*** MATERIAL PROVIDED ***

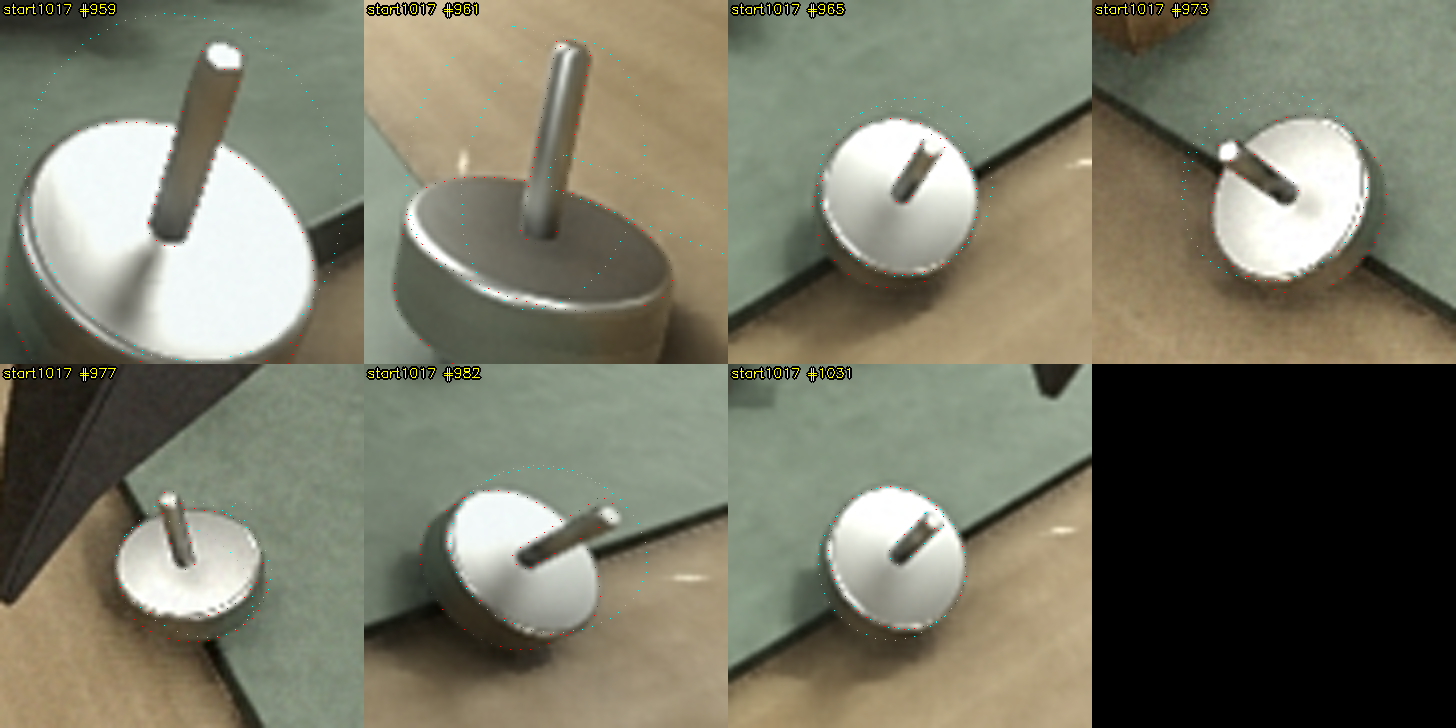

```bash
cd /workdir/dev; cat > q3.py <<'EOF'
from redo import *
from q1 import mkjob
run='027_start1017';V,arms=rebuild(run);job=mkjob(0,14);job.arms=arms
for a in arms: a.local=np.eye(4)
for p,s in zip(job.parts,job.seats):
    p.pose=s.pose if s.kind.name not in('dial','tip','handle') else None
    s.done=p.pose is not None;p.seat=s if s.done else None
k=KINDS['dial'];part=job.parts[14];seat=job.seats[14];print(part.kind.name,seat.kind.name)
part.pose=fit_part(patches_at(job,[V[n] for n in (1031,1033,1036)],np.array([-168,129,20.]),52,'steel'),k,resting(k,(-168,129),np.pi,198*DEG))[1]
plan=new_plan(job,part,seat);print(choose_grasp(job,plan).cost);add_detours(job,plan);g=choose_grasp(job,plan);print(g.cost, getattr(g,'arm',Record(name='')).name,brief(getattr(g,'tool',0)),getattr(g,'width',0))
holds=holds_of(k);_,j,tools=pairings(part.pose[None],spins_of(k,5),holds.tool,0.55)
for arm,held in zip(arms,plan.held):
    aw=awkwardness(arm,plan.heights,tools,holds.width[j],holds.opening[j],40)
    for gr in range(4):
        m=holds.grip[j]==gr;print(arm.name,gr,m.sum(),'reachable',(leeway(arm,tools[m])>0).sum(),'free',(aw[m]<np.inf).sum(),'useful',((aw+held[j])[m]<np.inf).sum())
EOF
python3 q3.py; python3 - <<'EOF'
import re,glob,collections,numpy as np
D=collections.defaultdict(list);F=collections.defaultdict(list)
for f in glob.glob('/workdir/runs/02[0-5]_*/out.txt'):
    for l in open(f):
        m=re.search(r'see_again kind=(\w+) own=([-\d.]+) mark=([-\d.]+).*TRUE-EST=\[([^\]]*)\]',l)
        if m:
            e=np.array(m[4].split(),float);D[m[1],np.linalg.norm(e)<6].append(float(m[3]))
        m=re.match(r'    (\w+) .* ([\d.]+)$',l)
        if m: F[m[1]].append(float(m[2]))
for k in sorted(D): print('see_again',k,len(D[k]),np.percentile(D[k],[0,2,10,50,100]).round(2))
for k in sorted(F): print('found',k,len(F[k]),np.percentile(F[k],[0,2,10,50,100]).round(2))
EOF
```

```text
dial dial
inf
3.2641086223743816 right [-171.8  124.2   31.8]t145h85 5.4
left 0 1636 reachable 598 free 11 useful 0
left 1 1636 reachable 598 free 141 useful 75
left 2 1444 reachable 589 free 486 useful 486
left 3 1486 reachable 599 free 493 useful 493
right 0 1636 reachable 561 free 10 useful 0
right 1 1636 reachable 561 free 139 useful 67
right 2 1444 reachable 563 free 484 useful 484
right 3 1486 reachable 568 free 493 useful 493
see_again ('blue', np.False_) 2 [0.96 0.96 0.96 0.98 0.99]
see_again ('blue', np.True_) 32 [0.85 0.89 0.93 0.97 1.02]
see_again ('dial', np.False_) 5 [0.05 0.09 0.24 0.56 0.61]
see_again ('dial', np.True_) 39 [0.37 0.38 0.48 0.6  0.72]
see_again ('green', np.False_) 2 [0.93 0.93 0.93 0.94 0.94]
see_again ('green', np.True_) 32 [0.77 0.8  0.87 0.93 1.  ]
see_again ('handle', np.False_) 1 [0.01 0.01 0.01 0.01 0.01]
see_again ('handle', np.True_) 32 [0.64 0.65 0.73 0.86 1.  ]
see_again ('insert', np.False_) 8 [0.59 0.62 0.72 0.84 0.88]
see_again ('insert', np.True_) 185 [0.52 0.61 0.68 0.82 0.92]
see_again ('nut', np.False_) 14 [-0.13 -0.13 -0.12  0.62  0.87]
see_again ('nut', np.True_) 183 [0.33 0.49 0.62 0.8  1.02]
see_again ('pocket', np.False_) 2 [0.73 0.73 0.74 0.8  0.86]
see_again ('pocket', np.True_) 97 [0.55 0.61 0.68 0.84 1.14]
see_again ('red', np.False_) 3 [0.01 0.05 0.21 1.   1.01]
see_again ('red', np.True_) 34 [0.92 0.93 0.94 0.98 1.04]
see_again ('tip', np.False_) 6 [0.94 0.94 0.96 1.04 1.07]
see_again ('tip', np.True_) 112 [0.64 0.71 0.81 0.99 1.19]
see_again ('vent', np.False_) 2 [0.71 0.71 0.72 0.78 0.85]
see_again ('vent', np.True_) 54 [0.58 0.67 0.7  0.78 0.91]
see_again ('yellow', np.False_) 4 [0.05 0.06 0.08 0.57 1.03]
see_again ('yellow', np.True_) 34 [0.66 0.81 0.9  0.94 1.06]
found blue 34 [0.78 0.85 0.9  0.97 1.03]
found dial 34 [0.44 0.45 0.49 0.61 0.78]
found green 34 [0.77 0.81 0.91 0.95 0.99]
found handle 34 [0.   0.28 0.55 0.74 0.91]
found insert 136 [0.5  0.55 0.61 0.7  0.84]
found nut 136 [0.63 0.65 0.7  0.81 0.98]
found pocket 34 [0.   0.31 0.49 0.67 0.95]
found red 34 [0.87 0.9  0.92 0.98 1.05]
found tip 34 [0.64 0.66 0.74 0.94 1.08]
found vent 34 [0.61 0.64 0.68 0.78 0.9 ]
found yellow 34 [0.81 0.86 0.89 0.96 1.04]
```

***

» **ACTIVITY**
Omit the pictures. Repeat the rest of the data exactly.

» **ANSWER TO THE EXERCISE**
```bash
cd /workdir/dev; cat > q3.py <<'EOF'
from redo import *
from q1 import mkjob
run='027_start1017';V,arms=rebuild(run);job=mkjob(0,14);job.arms=arms
for a in arms: a.local=np.eye(4)
for p,s in zip(job.parts,job.seats):
    p.pose=s.pose if s.kind.name not in('dial','tip','handle') else None
    s.done=p.pose is not None;p.seat=s if s.done else None
k=KINDS['dial'];part=job.parts[14];seat=job.seats[14];print(part.kind.name,seat.kind.name)
part.pose=fit_part(patches_at(job,[V[n] for n in (1031,1033,1036)],np.array([-168,129,20.]),52,'steel'),k,resting(k,(-168,129),np.pi,198*DEG))[1]
plan=new_plan(job,part,seat);print(choose_grasp(job,plan).cost);add_detours(job,plan);g=choose_grasp(job,plan);print(g.cost, getattr(g,'arm',Record(name='')).name,brief(getattr(g,'tool',0)),getattr(g,'width',0))
holds=holds_of(k);_,j,tools=pairings(part.pose[None],spins_of(k,5),holds.tool,0.55)
for arm,held in zip(arms,plan.held):
    aw=awkwardness(arm,plan.heights,tools,holds.width[j],holds.opening[j],40)
    for gr in range(4):
        m=holds.grip[j]==gr;print(arm.name,gr,m.sum(),'reachable',(leeway(arm,tools[m])>0).sum(),'free',(aw[m]<np.inf).sum(),'useful',((aw+held[j])[m]<np.inf).sum())
EOF
python3 q3.py; python3 - <<'EOF'
import re,glob,collections,numpy as np
D=collections.defaultdict(list);F=collections.defaultdict(list)
for f in glob.glob('/workdir/runs/02[0-5]_*/out.txt'):
    for l in open(f):
        m=re.search(r'see_again kind=(\w+) own=([-\d.]+) mark=([-\d.]+).*TRUE-EST=\[([^\]]*)\]',l)
        if m:
            e=np.array(m[4].split(),float);D[m[1],np.linalg.norm(e)<6].append(float(m[3]))
        m=re.match(r'    (\w+) .* ([\d.]+)$',l)
        if m: F[m[1]].append(float(m[2]))
for k in sorted(D): print('see_again',k,len(D[k]),np.percentile(D[k],[0,2,10,50,100]).round(2))
for k in sorted(F): print('found',k,len(F[k]),np.percentile(F[k],[0,2,10,50,100]).round(2))
EOF
```

```text
dial dial
inf
3.2641086223743816 right [-171.8  124.2   31.8]t145h85 5.4
left 0 1636 reachable 598 free 11 useful 0
left 1 1636 reachable 598 free 141 useful 75
left 2 1444 reachable 589 free 486 useful 486
left 3 1486 reachable 599 free 493 useful 493
right 0 1636 reachable 561 free 10 useful 0
right 1 1636 reachable 561 free 139 useful 67
right 2 1444 reachable 563 free 484 useful 484
right 3 1486 reachable 568 free 493 useful 493
see_again ('blue', np.False_) 2 [0.96 0.96 0.96 0.98 0.99]
see_again ('blue', np.True_) 32 [0.85 0.89 0.93 0.97 1.02]
see_again ('dial', np.False_) 5 [0.05 0.09 0.24 0.56 0.61]
see_again ('dial', np.True_) 39 [0.37 0.38 0.48 0.6  0.72]
see_again ('green', np.False_) 2 [0.93 0.93 0.93 0.94 0.94]
see_again ('green', np.True_) 32 [0.77 0.8  0.87 0.93 1.  ]
see_again ('handle', np.False_) 1 [0.01 0.01 0.01 0.01 0.01]
see_again ('handle', np.True_) 32 [0.64 0.65 0.73 0.86 1.  ]
see_again ('insert', np.False_) 8 [0.59 0.62 0.72 0.84 0.88]
see_again ('insert', np.True_) 185 [0.52 0.61 0.68 0.82 0.92]
see_again ('nut', np.False_) 14 [-0.13 -0.13 -0.12  0.62  0.87]
see_again ('nut', np.True_) 183 [0.33 0.49 0.62 0.8  1.02]
see_again ('pocket', np.False_) 2 [0.73 0.73 0.74 0.8  0.86]
see_again ('pocket', np.True_) 97 [0.55 0.61 0.68 0.84 1.14]
see_again ('red', np.False_) 3 [0.01 0.05 0.21 1.   1.01]
see_again ('red', np.True_) 34 [0.92 0.93 0.94 0.98 1.04]
see_again ('tip', np.False_) 6 [0.94 0.94 0.96 1.04 1.07]
see_again ('tip', np.True_) 112 [0.64 0.71 0.81 0.99 1.19]
see_again ('vent', np.False_) 2 [0.71 0.71 0.72 0.78 0.85]
see_again ('vent', np.True_) 54 [0.58 0.67 0.7  0.78 0.91]
see_again ('yellow', np.False_) 4 [0.05 0.06 0.08 0.57 1.03]
see_again ('yellow', np.True_) 34 [0.66 0.81 0.9  0.94 1.06]
found blue 34 [0.78 0.85 0.9  0.97 1.03]
found dial 34 [0.44 0.45 0.49 0.61 0.78]
found green 34 [0.77 0.81 0.91 0.95 0.99]
found handle 34 [0.   0.28 0.55 0.74 0.91]
found insert 136 [0.5  0.55 0.61 0.7  0.84]
found nut 136 [0.63 0.65 0.7  0.81 0.98]
found pocket 34 [0.   0.31 0.49 0.67 0.95]
found red 34 [0.87 0.9  0.92 0.98 1.05]
found tip 34 [0.64 0.66 0.74 0.94 1.08]
found vent 34 [0.61 0.64 0.68 0.78 0.9 ]
found yellow 34 [0.81 0.86 0.89 0.96 1.04]
```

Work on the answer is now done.